A python implementation of PSNR that takes the Human visual system into account. This code is based on Nikolay Ponomarenko matlab implementation of the PSNR-HVS & PSNR-m algorithm.
PSNR-HVS-M is Peak Signal to Noise Ratio taking into account Contrast Sensitivity Function (CSF) and between-coefficient contrast masking of DCT basis functions.
Eduardo Prado (t2ac32)
Nikolay Ponomarenko http://www.ponomarenko.info/psnrhvsm.htm
Clone the repository or dowload the zip. Add the 'psnrhvsm' folder to your project
In you .py file imports add this line.
'from psnrhvsm import psnrhvsm'
Or use the jupyter notebook included in the main folder the test images used in the paper are also included.
Input :
- img1: the first image being compared
- img2: the second image being compared
- wstep: step of 8x8 window to calculate DCT coefficients. Default value is 8.

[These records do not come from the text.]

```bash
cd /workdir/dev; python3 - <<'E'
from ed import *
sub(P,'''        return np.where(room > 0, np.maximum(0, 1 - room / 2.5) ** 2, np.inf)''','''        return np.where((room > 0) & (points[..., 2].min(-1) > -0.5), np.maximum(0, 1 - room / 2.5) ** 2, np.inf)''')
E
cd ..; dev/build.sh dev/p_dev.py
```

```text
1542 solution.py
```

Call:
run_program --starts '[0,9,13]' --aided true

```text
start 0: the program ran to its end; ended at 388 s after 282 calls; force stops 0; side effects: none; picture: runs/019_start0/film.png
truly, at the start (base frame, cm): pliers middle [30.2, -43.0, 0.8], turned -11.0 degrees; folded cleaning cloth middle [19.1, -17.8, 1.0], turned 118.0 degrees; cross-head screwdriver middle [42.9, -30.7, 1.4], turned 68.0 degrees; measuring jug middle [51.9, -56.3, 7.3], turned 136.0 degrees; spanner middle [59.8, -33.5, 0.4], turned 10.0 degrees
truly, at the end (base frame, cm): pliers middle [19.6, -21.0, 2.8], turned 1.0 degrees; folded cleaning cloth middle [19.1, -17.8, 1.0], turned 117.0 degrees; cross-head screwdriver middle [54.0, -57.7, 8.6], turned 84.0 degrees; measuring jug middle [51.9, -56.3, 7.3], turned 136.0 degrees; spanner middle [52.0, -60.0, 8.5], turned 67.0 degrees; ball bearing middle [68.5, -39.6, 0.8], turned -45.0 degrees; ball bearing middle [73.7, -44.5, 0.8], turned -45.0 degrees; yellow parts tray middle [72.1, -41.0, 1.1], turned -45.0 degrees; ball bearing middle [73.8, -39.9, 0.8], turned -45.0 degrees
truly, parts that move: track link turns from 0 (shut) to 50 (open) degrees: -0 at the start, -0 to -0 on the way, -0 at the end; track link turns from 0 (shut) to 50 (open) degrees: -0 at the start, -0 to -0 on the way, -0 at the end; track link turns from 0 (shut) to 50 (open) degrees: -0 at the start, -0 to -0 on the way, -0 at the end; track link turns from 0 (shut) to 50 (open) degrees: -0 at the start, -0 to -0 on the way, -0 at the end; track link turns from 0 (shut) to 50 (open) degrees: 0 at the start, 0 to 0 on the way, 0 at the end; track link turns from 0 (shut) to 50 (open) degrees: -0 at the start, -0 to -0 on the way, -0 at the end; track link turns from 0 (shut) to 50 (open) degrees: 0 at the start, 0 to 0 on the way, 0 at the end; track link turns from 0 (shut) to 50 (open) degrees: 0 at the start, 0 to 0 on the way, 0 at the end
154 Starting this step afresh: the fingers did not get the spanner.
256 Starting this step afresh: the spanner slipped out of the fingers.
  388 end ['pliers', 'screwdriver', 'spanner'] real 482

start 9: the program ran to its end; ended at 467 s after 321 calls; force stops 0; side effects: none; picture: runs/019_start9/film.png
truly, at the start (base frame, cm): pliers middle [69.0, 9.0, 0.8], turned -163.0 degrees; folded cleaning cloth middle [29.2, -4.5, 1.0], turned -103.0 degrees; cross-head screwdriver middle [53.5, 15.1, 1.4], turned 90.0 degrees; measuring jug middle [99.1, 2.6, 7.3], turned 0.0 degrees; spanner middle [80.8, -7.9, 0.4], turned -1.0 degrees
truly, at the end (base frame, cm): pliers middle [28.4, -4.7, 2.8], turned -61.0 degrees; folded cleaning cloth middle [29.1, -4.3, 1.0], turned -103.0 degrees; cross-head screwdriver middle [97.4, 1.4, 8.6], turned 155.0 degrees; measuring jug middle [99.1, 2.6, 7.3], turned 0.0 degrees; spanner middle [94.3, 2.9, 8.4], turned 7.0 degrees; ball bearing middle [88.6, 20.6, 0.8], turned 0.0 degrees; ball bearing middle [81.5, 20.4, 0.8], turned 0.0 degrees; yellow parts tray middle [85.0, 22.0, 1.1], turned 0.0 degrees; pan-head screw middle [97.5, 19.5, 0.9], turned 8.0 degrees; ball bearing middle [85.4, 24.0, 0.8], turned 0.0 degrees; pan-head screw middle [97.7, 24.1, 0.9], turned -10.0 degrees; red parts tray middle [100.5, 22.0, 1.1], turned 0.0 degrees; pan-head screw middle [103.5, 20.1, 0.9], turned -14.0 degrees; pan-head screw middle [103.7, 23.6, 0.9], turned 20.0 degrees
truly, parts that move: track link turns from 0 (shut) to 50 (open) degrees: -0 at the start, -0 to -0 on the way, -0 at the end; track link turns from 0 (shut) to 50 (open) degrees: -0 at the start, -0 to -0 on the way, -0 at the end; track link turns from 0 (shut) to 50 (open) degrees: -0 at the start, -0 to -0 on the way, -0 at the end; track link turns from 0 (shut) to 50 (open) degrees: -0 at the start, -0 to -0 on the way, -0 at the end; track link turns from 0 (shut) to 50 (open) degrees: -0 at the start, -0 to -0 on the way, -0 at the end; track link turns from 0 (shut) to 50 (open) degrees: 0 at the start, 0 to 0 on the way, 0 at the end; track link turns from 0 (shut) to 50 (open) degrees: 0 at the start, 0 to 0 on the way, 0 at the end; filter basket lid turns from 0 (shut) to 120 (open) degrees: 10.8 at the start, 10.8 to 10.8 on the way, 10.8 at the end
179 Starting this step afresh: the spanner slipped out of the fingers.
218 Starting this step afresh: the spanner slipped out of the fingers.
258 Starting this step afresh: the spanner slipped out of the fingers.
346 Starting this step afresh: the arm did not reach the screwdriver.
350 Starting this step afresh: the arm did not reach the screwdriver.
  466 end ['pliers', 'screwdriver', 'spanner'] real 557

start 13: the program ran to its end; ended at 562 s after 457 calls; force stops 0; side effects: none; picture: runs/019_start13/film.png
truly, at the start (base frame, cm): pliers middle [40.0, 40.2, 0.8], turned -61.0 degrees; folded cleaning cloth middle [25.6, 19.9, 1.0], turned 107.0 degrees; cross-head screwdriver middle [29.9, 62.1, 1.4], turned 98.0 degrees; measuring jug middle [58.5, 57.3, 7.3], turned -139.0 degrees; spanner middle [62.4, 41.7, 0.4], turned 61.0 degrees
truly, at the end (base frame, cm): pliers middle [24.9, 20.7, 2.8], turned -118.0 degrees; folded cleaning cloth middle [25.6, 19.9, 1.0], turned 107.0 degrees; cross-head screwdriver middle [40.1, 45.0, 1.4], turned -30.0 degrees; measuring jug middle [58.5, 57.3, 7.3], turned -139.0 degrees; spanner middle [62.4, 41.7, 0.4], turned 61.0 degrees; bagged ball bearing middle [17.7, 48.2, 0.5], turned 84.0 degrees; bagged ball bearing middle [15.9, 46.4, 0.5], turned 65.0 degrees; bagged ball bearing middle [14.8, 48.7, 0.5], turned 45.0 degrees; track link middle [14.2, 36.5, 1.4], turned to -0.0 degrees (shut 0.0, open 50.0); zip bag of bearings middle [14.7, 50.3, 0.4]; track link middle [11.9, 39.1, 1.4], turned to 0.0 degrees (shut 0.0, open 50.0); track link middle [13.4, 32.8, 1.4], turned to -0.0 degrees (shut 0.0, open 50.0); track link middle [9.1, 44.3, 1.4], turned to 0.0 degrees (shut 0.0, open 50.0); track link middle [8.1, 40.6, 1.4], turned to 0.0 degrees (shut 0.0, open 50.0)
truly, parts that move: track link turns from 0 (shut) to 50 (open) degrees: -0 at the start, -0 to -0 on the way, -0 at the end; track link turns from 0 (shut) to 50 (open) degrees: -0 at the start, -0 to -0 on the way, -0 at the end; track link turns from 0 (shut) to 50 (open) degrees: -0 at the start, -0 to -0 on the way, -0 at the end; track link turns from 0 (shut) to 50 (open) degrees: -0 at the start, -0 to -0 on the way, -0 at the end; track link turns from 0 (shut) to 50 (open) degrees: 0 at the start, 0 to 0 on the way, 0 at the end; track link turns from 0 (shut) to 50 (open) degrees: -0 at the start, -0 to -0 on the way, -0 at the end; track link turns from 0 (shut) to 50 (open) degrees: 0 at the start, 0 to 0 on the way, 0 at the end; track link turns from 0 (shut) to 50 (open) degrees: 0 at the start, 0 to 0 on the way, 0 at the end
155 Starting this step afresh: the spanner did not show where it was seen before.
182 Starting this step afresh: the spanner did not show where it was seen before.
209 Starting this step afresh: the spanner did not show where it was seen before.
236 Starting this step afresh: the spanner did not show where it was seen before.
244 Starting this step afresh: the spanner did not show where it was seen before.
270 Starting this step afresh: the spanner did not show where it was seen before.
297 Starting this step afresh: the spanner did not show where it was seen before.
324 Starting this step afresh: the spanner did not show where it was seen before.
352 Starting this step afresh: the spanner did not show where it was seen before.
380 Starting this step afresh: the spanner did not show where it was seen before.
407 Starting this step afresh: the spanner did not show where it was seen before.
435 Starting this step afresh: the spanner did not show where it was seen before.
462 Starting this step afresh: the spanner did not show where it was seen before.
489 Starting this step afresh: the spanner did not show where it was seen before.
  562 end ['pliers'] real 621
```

- p_hvs_m: the PSNR-HVS-M value between 2 images.
- If one of the images being compared is regarded as perfect quality, then PSNR-HVS-M can be considered as the quality measure of the other image.
- If compared images are visually undistingwished,then PSNR-HVS-M = 100000.
- p_hvs: the PSNR-HVS value between 2 images.
Given 2 test images img1 and img2, whose dynamic range is 0-255
[p_hvs_m, p_hvs] = psnrhvsm(img1, img2);
p_hvs_m # Gives the PSNR-HVS-M value
p_hvs # Gives the PSNR-HVS value
[1] K. Egiazarian, J. Astola, N. Ponomarenko, V. Lukin, F. Battisti, M. Carli, New full-reference quality metrics based on HVS, CD-ROM Proceedings of the Second International Workshop on Video Processing and Quality Metrics, Scottsdale, USA, 2006, 4 p.
[2] Nikolay Ponomarenko, Flavia Silvestri, Karen Egiazarian, Marco Carli, Jaakko Astola, Vladimir Lukin, On between-coefficient contrast masking of DCT basis functions, CD-ROM Proceedings of the Third International Workshop on Video Processing and Quality Metrics for Consumer Electronics VPQM-07, Scottsdale, Arizona, USA, 25-26 January, 2007, 4 p.